The treatment effects ${\beta }_{kl}$ can be interpreted as the bias in the estimated population parameter if the true intrinsic population value of $u$ is measured by means of the $k{l}^{th}$ survey implementation. The treatment effect can be decomposed in the traditional way of an analysis of variance for a two-way layout:

$${\beta }_{kl}=u+A_k+B_l+A{B}_{kl},\left(2.2\right)$$

with $u$ the overall effect, $A_k$ and $B_l$ the main effects of treatment factors $A$ and $B$ and $A{B}_{kl}$ the interactions between treatment factors $A$ and $B$. If the treatment effects are defined as fixed deviations from the individuals' intrinsic value $u_i$, then the overall mean $u$ equals zero. In that case $A_k$ corresponds with the bias associated with the $k^{th}$ level of factor $A$ averaged over all levels of factor $B$, $B_l$ the bias associated with the $l^{th}$ level of factor $B$, averaged over all levels of factor $A$, and $A{B}_{kl}$ the additional bias associated with the combination of the $k^{th}$ level of factor $A$ and the $l^{th}$ level of factor $B$ on top of $A_k$ and $B_l\text{.}$

The following restrictions are required to identify model (2.2):

$${\displaystyle \sum _{k=1}^K{A}_k}=0,{\displaystyle \sum _{l=1}^L{B}_l}=0,\left(2.3\right)$$

and

$${\displaystyle \sum _{k=1}^{K}A{B}_{kl}}=0,l=1,2,\dots ,L,{\displaystyle \sum _{l=1}^{L}A{B}_{kl}}=0,k=1,2,\dots ,K.\left(2.4\right)$$

For each sampling unit, a potential response variable is defined under each of the $KL$ treatment combinations.
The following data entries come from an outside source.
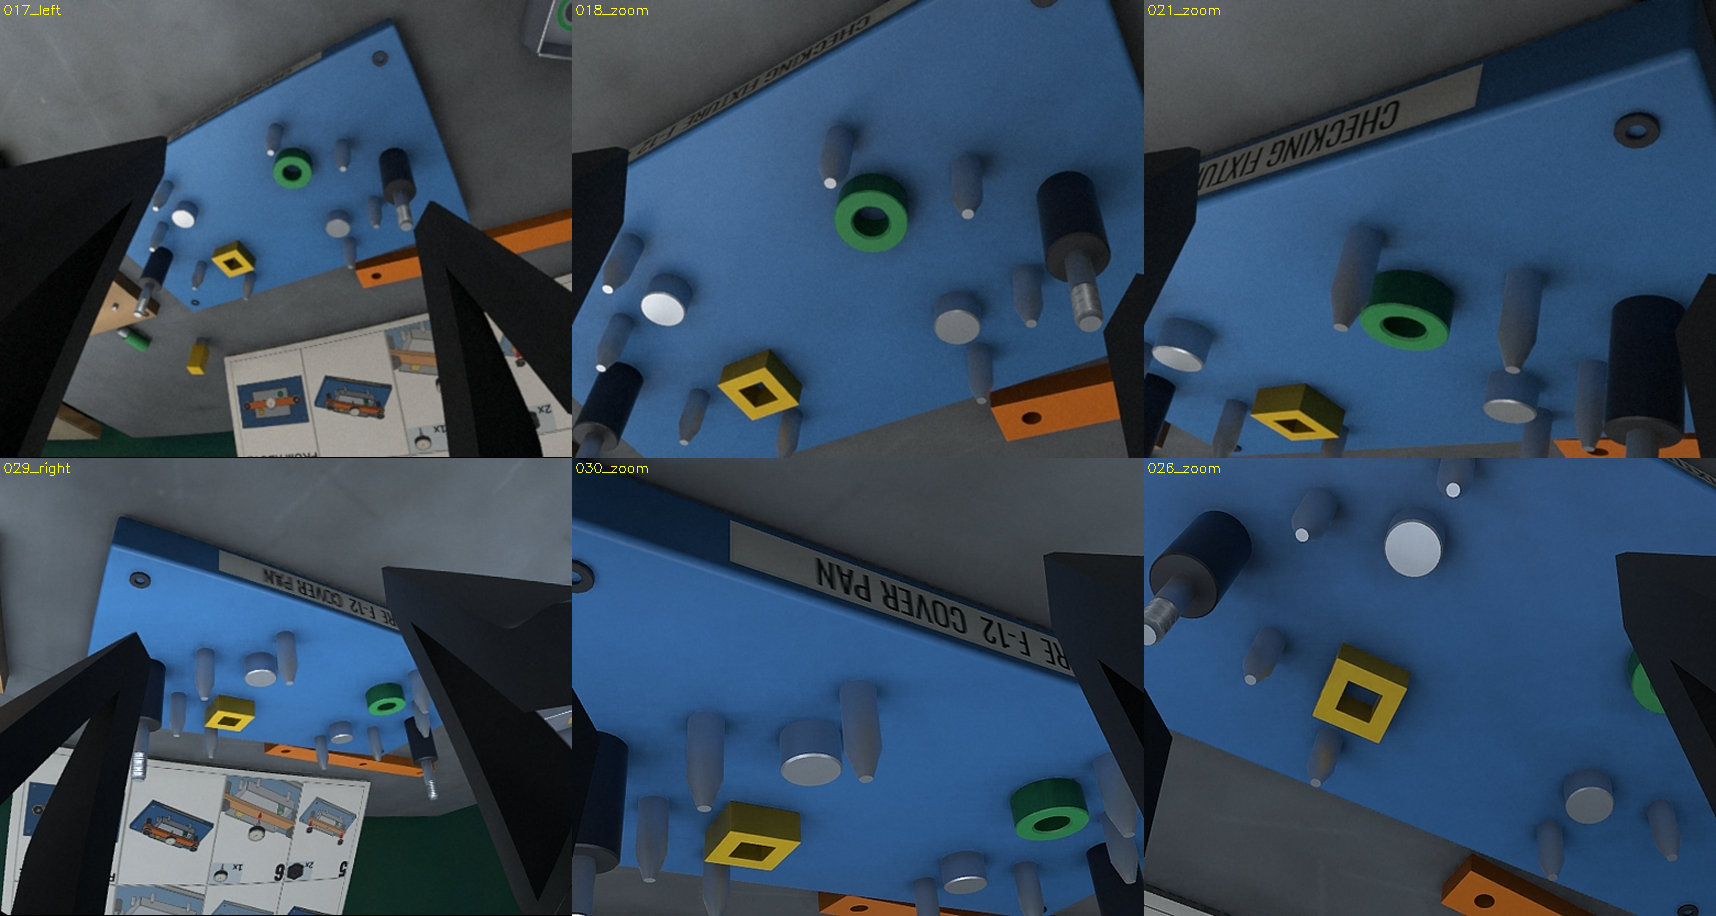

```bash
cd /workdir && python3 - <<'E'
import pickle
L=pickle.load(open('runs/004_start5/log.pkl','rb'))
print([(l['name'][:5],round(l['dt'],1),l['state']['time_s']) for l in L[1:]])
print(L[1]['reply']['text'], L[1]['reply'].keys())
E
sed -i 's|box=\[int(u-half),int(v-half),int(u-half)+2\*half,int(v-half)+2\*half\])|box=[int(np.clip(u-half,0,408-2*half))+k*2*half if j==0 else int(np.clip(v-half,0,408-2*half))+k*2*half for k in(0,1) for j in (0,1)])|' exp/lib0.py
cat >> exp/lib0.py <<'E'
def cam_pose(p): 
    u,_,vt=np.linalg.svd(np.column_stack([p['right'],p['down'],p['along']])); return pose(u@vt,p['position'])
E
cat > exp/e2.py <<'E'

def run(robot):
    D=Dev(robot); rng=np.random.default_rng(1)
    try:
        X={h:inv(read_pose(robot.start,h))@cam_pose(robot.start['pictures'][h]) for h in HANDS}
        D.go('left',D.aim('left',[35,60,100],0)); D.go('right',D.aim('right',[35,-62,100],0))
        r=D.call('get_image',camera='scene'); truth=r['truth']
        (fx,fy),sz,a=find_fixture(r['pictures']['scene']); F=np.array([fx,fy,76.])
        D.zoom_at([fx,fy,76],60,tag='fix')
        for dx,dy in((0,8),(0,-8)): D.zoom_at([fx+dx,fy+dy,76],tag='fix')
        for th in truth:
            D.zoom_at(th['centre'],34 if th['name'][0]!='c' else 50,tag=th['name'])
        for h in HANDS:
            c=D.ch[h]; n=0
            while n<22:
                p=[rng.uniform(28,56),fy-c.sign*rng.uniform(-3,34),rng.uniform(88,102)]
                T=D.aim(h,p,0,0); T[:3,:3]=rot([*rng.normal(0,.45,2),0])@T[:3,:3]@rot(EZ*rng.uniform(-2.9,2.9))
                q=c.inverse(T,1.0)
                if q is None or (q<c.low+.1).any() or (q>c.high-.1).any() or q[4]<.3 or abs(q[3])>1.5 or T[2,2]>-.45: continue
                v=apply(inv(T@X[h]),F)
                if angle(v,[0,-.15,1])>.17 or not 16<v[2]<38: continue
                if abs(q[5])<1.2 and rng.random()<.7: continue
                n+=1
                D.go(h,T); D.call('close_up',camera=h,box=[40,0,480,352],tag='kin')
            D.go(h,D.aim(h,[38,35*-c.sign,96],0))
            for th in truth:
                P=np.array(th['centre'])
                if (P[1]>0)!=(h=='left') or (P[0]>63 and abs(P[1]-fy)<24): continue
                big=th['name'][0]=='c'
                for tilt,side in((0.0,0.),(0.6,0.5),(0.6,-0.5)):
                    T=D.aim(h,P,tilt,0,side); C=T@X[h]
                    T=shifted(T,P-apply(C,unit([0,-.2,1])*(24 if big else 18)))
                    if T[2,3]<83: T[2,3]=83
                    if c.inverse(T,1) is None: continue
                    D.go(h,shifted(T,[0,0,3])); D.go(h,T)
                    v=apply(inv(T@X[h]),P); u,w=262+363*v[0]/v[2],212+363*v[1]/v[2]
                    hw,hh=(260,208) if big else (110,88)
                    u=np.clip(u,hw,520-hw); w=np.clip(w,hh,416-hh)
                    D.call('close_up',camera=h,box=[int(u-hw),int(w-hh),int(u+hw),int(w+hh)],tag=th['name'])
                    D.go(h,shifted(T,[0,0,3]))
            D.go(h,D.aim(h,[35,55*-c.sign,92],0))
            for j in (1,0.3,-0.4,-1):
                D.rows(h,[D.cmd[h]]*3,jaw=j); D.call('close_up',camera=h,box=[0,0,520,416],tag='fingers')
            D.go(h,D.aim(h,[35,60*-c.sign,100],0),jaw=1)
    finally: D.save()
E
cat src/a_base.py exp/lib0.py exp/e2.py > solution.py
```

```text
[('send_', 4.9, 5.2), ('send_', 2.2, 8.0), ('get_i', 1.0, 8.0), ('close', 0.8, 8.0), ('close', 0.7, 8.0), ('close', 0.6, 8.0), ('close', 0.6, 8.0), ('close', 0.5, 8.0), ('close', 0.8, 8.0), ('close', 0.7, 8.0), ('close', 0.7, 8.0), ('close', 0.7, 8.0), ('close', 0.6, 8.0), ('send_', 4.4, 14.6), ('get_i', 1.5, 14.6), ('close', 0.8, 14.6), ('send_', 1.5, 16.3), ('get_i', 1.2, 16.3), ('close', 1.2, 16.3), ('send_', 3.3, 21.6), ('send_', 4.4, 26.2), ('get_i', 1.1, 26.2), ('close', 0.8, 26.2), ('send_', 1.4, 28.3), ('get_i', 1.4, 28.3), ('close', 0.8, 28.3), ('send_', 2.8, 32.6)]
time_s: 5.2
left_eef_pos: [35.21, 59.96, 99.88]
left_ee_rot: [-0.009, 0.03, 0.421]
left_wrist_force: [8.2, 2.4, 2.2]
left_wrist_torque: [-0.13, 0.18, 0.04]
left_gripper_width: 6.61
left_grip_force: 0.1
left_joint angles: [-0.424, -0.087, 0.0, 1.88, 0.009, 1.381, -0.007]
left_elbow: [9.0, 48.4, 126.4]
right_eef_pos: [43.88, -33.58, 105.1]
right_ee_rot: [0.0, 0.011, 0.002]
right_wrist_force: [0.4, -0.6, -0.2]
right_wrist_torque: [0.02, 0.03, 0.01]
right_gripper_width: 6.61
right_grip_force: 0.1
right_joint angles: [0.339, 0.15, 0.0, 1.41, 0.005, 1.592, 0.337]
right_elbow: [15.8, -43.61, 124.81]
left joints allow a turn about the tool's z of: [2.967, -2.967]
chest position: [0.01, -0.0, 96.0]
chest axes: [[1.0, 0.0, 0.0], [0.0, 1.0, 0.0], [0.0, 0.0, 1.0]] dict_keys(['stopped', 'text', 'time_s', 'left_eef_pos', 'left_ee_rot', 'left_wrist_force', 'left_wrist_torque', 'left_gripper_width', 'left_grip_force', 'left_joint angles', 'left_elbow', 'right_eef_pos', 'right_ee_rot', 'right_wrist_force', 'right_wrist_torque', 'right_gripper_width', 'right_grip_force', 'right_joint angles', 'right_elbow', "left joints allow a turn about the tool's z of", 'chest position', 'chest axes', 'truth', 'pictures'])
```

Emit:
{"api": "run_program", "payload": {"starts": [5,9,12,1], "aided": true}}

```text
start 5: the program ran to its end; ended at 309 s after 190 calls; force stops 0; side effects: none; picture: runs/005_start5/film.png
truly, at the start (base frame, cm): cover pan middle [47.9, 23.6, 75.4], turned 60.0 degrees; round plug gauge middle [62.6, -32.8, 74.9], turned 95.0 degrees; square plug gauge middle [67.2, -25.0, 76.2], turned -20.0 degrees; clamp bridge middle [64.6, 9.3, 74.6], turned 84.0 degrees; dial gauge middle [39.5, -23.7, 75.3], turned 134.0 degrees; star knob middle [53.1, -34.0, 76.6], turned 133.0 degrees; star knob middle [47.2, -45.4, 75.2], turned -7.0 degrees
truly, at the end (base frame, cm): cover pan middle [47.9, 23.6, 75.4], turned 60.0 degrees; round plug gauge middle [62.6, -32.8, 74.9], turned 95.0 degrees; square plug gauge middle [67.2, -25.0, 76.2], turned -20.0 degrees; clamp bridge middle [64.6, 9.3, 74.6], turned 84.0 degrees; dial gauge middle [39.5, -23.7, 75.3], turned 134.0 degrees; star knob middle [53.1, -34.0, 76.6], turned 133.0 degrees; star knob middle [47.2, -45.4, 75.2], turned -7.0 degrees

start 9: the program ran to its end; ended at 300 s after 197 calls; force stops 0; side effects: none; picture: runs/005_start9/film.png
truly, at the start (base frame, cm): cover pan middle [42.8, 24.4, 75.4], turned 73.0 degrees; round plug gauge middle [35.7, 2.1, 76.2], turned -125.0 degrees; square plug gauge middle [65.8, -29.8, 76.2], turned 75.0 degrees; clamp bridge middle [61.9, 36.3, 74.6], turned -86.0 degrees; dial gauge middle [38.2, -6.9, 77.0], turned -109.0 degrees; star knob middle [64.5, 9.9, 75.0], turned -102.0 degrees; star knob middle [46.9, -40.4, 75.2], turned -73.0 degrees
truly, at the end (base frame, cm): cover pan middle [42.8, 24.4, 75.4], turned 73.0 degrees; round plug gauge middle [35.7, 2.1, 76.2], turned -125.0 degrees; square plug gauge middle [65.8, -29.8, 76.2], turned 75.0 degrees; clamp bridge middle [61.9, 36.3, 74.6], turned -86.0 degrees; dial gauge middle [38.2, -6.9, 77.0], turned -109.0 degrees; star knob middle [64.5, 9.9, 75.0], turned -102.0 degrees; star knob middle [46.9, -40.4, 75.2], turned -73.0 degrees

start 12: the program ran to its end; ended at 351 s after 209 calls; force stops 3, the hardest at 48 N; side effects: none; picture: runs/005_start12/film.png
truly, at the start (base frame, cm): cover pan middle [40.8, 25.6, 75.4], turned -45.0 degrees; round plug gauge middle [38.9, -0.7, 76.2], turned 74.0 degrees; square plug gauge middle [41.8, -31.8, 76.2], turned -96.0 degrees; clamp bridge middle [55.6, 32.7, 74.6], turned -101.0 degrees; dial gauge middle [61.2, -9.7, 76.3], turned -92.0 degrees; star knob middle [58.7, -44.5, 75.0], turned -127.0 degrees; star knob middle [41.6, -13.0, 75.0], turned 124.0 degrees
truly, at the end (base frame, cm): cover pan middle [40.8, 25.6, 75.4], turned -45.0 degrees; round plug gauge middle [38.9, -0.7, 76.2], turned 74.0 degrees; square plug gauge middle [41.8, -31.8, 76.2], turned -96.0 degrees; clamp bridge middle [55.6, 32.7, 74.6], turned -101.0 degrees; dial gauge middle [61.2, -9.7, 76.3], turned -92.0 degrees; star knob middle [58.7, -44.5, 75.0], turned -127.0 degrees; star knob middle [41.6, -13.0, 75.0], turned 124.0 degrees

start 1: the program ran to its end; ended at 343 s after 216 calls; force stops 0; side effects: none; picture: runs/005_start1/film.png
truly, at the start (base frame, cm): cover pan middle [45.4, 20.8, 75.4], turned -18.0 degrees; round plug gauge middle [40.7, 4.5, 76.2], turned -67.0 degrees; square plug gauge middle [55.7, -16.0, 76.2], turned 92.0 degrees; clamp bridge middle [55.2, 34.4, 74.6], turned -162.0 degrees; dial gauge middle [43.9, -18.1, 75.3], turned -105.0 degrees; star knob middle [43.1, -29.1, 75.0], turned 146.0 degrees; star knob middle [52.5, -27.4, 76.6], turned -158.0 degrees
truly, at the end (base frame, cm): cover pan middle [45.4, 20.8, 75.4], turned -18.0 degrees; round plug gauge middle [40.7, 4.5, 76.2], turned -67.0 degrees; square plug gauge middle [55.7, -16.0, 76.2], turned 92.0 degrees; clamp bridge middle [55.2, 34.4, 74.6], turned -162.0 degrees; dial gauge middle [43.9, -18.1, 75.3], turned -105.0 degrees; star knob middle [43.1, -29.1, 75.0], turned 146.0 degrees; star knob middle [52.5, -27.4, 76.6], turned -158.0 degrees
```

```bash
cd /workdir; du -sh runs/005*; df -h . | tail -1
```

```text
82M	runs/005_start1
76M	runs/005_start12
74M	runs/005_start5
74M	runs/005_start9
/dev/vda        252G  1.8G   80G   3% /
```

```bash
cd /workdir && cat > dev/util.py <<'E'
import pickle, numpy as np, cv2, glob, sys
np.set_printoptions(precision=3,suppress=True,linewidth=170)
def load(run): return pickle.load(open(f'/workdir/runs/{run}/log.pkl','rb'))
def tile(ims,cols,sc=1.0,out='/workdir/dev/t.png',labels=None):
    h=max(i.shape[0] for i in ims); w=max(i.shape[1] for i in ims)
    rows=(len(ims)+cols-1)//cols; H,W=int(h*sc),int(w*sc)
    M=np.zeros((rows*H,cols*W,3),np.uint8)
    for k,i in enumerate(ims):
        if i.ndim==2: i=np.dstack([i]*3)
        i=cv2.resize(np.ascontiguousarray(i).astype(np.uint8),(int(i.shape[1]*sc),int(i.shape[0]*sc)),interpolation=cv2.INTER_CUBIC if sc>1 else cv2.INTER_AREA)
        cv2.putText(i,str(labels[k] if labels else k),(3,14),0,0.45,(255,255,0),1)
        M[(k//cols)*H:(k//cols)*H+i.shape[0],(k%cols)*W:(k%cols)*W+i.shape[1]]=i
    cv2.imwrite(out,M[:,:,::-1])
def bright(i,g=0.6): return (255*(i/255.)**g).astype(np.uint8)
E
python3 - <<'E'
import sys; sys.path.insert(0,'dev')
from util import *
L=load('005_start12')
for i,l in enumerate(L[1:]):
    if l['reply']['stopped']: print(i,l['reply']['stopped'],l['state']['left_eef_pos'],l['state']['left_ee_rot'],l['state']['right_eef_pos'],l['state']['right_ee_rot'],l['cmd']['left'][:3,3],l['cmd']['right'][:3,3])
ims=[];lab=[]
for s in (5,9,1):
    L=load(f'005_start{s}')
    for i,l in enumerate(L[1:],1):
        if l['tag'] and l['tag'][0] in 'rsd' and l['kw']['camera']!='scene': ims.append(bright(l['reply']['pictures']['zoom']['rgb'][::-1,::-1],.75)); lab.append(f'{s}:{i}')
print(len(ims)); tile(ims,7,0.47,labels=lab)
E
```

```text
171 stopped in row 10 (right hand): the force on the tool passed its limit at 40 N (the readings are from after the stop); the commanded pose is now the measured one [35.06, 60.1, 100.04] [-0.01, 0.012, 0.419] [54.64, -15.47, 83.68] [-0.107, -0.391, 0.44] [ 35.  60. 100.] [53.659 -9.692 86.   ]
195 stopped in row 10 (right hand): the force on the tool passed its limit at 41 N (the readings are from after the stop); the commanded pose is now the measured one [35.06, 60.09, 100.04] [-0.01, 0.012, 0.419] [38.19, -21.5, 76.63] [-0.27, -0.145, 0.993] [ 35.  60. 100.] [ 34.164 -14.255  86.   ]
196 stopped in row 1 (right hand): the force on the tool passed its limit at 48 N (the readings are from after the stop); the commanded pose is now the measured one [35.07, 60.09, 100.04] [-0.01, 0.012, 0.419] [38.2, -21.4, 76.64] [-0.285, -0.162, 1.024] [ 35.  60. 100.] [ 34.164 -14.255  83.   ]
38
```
Therefore the measurement error model can be expressed in matrix notation as:

$$y_{iq}=j_{KL}{u}_i+\beta +j_{KL}{\gamma }_q+{\epsilon }_i,\left(2.5\right)$$

where $y_{iq}={(y_{iq11},\mathrm{...},y_{iqkl},\mathrm{...},y_{iqKL})}^t$, $\beta ={({\beta }_{11},\mathrm{...},{\beta }_{kl},\mathrm{...},{\beta }_{KL})}^t$, $j_{KL}$ a vector of order $KL$ with each element equal to one and ${\epsilon }_i={({\epsilon }_{i11},\mathrm{...},{\epsilon }_{ikl},\mathrm{...},{\epsilon }_{iKL})}^t$. The sampling units are assigned to one of the treatment combinations only, so only one of the responses of $y_{iq}$ is actually observed. The model assumptions specified above are stated as:

$${\text{E}}_m\left({\epsilon }_i\right)=0,\left(2.6\right)$$

$${\text{cov}}_m\left({\epsilon }_i,{\epsilon }_{i^{\prime }}\right)=\{\begin{array}{lll}{\Sigma }_i\hfill & :\hfill & i=i^{\prime }\hfill \\ {\rm O}\hfill & :\hfill & i\ne i^{\prime }\hfill \end{array},\left(2.7\right)$$

$${\text{E}}_m\left({\xi }_q\right)=0,\left(2.8\right)$$

$${\text{cov}}_m\left({\xi }_q,{\xi }_{q^{\prime }}\right)=\{\begin{array}{lll}{\tau }_q^2\hfill & :\hfill & q=q^{\prime }\hfill \\ 0\hfill & :\hfill & q\ne q^{\prime }\hfill \end{array},\left(2.9\right)$$

$${\mathrm{cov}}_m\left({\epsilon }_{ikl},{\xi }_q\right)=0,\left(2.10\right)$$

where $0$ is a vector of order $KL$ with each element zero, ${\Sigma }_i$ a matrix of order $KL\times KL$ containing the variances of the measurement errors ${\sigma }_{ikl}^2$, and ${\rm O}$ a matrix of order $KL\times KL$ with each element zero.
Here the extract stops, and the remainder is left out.